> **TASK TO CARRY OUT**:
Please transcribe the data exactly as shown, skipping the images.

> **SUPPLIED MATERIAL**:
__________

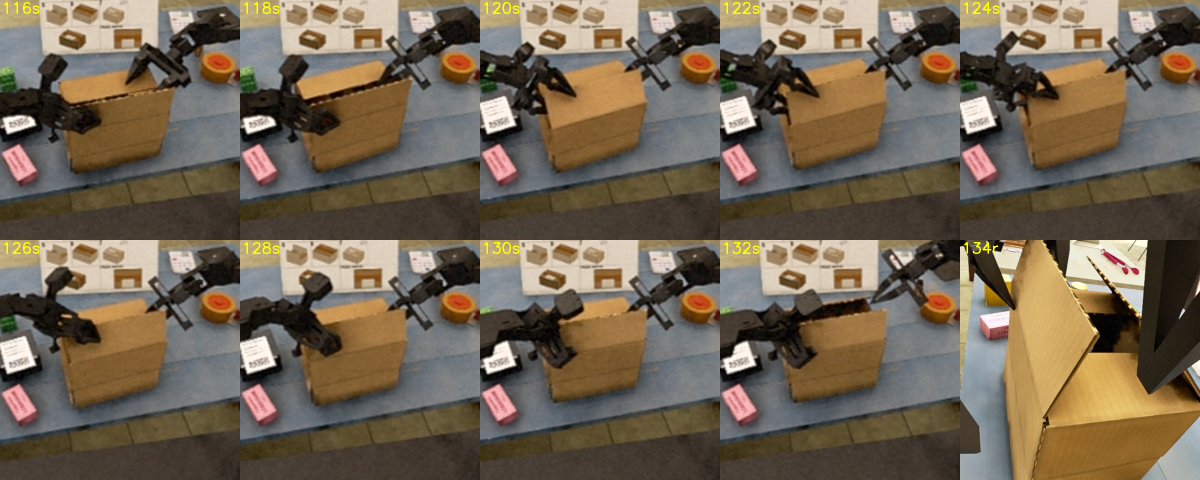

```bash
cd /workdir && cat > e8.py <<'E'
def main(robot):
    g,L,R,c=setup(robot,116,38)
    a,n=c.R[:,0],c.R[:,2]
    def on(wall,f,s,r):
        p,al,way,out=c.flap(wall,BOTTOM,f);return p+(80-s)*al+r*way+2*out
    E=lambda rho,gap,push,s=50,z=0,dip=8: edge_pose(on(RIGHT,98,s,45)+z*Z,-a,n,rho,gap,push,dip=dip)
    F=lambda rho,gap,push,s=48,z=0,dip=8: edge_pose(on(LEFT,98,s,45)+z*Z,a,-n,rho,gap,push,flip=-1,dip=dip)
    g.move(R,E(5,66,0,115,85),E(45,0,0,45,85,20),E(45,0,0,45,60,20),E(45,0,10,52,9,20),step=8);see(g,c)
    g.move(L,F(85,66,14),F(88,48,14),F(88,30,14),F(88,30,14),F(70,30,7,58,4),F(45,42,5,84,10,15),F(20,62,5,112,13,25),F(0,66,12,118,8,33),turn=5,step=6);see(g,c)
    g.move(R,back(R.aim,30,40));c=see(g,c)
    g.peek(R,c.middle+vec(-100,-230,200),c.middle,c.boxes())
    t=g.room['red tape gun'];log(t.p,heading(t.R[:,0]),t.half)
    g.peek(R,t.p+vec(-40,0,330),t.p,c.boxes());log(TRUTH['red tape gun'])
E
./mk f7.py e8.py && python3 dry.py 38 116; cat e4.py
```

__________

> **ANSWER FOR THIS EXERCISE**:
```bash
cd /workdir && cat > e8.py <<'E'
def main(robot):
    g,L,R,c=setup(robot,116,38)
    a,n=c.R[:,0],c.R[:,2]
    def on(wall,f,s,r):
        p,al,way,out=c.flap(wall,BOTTOM,f);return p+(80-s)*al+r*way+2*out
    E=lambda rho,gap,push,s=50,z=0,dip=8: edge_pose(on(RIGHT,98,s,45)+z*Z,-a,n,rho,gap,push,dip=dip)
    F=lambda rho,gap,push,s=48,z=0,dip=8: edge_pose(on(LEFT,98,s,45)+z*Z,a,-n,rho,gap,push,flip=-1,dip=dip)
    g.move(R,E(5,66,0,115,85),E(45,0,0,45,85,20),E(45,0,0,45,60,20),E(45,0,10,52,9,20),step=8);see(g,c)
    g.move(L,F(85,66,14),F(88,48,14),F(88,30,14),F(88,30,14),F(70,30,7,58,4),F(45,42,5,84,10,15),F(20,62,5,112,13,25),F(0,66,12,118,8,33),turn=5,step=6);see(g,c)
    g.move(R,back(R.aim,30,40));c=see(g,c)
    g.peek(R,c.middle+vec(-100,-230,200),c.middle,c.boxes())
    t=g.room['red tape gun'];log(t.p,heading(t.R[:,0]),t.half)
    g.peek(R,t.p+vec(-40,0,330),t.p,c.boxes());log(TRUTH['red tape gun'])
E
./mk f7.py e8.py && python3 dry.py 38 116; cat e4.py
```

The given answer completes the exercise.